Perhaps, this is what we do, sometimes, to endure. Perhaps, we wish these moments away like an eyelash, like dandelion fuzz. 
When he comes back, it is without sentiment, a dropped rock in water, ripples and ripples, spreading and spreading. What remains is a drawing left too long in the rain, the faint lines of chalk, a world empty of grace and color. 

Ira Sukrungruang is the author of Talk Thai: The Adventures of Buddhist Boy and In Thailand It Is Night. His newest book, Southside Buddhist, is forthcoming in summer 2014. He is the co-founder of Sweet: A Literary Confection and teaches at University of South Florida and the low-residency MFA program in City University Hong Kong. For more about him, visit his website:


Q: What surprised you most during the process of composing and revising this piece? 
A: This essay began as a poem. So that was the biggest surprise. To discover it wasn’t a poem.
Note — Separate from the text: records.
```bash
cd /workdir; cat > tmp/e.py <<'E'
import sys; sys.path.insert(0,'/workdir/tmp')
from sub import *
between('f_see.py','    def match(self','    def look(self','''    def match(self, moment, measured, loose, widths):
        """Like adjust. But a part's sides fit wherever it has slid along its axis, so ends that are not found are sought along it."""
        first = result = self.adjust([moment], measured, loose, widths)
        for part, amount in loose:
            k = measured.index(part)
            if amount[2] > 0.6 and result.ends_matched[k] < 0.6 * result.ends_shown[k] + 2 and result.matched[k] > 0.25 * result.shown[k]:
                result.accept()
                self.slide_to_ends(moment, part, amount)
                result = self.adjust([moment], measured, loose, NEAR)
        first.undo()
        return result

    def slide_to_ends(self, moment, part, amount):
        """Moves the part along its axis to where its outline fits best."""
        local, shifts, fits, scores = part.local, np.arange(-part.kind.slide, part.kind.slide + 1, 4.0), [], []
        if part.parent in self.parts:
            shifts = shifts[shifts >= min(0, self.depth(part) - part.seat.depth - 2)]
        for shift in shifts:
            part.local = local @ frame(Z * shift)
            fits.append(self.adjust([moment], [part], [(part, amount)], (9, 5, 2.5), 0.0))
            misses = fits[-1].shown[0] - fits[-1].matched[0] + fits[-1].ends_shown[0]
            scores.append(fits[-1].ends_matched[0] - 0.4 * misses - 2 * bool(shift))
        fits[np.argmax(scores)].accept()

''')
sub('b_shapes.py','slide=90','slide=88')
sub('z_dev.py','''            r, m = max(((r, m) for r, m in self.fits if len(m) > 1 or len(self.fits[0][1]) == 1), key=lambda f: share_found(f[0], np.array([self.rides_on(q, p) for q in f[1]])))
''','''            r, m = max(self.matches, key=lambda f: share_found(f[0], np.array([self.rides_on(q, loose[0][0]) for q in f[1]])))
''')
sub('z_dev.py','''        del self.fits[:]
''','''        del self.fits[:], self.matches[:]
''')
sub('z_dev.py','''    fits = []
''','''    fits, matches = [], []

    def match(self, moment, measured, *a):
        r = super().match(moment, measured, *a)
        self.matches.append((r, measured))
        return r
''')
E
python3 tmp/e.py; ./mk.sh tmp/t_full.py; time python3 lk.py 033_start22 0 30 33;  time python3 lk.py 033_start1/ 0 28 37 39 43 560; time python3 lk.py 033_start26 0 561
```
It wasn’t a poem because it was straying from poetic language and movement, and the more I wrote, the more I wanted to go beyond the moment, to dig deeper at the memory of that summer night under the foldout couch, to interrogate memory and also why this particular memory sticks to the bones, why, at times, we aren’t able to understand why we remember things; we just do. The questions that kept coming up were narrative questions, character questions. Not language questions. Not poetry craft questions. Not structural questions, though structure does play a large role in this piece. I still wanted to keep the poetic impulses in this essay. The halting pauses. The repetition. The concentration on image before breaking form and allowing expositional content to take over. The moment I decided to write it as an essay I allowed the language of discovery to take over, instead of the language of sensation. Sometimes the best revision is about shifting the lens of genre to find the true intent of the piece.